AINsight: How Tariffs Hit Aircraft Sales and Financing
Ever-shifting U.S. strategy adds complexity and costs to business aircraft transactions

The new or threatened tariffs announced by the Trump Administration and other countries may cost more than you realize when buying and financing private aircraft. The on-again, off-again U.S. tariff activity has roiled the U.S. financial markets, triggered retaliatory tariffs, alarmed aircraft stakeholders, and created wide uncertainty in global trade.

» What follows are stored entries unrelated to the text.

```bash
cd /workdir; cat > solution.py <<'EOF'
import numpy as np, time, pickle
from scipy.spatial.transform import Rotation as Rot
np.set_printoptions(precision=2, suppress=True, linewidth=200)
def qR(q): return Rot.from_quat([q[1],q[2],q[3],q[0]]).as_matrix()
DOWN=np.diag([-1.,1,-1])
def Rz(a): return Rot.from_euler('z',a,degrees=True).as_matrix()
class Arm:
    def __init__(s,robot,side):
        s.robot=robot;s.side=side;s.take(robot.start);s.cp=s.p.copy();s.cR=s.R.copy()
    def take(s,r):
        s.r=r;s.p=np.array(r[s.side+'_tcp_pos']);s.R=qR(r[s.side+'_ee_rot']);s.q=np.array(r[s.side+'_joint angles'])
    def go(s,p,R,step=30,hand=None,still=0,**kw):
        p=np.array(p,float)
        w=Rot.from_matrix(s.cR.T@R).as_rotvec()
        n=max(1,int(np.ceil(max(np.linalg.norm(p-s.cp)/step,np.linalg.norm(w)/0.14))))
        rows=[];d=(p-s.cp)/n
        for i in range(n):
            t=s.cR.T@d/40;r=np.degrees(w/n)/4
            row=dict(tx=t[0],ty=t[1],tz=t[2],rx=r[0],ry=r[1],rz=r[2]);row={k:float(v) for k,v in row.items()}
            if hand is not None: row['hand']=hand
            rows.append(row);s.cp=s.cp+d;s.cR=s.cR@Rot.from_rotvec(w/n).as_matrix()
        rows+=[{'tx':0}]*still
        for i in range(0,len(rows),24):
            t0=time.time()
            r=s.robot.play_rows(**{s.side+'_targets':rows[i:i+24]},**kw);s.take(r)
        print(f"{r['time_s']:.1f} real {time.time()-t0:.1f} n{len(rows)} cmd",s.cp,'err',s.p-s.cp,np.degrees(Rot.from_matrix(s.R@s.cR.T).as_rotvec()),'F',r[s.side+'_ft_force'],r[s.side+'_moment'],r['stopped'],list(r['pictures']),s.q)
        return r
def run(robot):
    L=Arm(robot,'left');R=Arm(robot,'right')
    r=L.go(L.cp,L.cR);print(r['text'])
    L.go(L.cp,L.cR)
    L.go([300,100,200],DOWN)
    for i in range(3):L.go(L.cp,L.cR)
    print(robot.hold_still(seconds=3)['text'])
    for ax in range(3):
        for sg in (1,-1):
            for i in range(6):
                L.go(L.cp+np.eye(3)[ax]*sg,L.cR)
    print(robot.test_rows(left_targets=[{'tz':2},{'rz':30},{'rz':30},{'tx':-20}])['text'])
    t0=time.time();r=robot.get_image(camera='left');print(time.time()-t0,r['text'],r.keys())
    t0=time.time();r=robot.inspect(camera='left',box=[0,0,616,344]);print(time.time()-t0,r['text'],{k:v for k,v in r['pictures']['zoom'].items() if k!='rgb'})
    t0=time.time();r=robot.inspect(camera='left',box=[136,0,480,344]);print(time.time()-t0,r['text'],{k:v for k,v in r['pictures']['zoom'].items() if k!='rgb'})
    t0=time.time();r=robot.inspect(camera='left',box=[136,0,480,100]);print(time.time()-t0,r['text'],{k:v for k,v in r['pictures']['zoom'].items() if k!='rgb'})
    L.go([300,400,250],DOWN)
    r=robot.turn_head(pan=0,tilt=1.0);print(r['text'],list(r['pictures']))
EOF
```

The Trump Administration has imposed, modified, and/or delayed the imposition of tariffs on specific countries to achieve certain foreign policy and economic goals. To stop massive shipments of fentanyl into the U.S., the Administration has imposed tariffs on Mexico and Canada and a 20 percent tariff on Chinese-origin goods to make U.S.-origin products more price competitive with cheaper non-U.S. origin metal sellers. This tariff may affect the metals used by aircraft manufacturers (OEMs), repair facilities, and their suppliers.

Transacting Steps and Process

Purchasing an aircraft without addressing tariffs is not an option. It is imperative to rely on customs brokers, lawyers and other import/export experts in deal teams to conduct a real-time analysis of potential tariffs, including direct and retaliatory tariffs from the U.S., Canada, or Mexico.

Their objectives should include determining the application, percentage, and effective dates of the tariffs on the aircraft being purchased. Second, they should calculate the tariff based on the purchase price if tariffs apply. The analysis should consider such tariff-based factors as the country of origin or transformation of an aircraft or specific product codes under the U.S. Harmonized Tariff Schedule (HTSUS). HTSUS is the primary resource for identifying tariff rates on aircraft imported into the United States. Third, they should try to structure the importation timing and terms to minimize the tariff cost.

As a byproduct of tariffs, the parties should brace for higher transaction costs and processing delays from the pre-tariff duty-free norm. The deal team will also negotiate purchase or financing documentation and interact with U.S. Customs and Border Protection officials.

Complex Tests To Determine Tariffs

The complexity of tariffs cannot be understated. Adding to the legal and customs quagmire, the United States-Mexico-Canada Agreement (USMCA) provides a very complicated certification process as to the country of origin of products. Based on current policy, the USMCA seems to allow duty-free imports of aircraft. However, that exemption may end on April 2, 2025. The certification for duty-free treatment applies to repairs and products like aircraft tires, seats, components, and parts.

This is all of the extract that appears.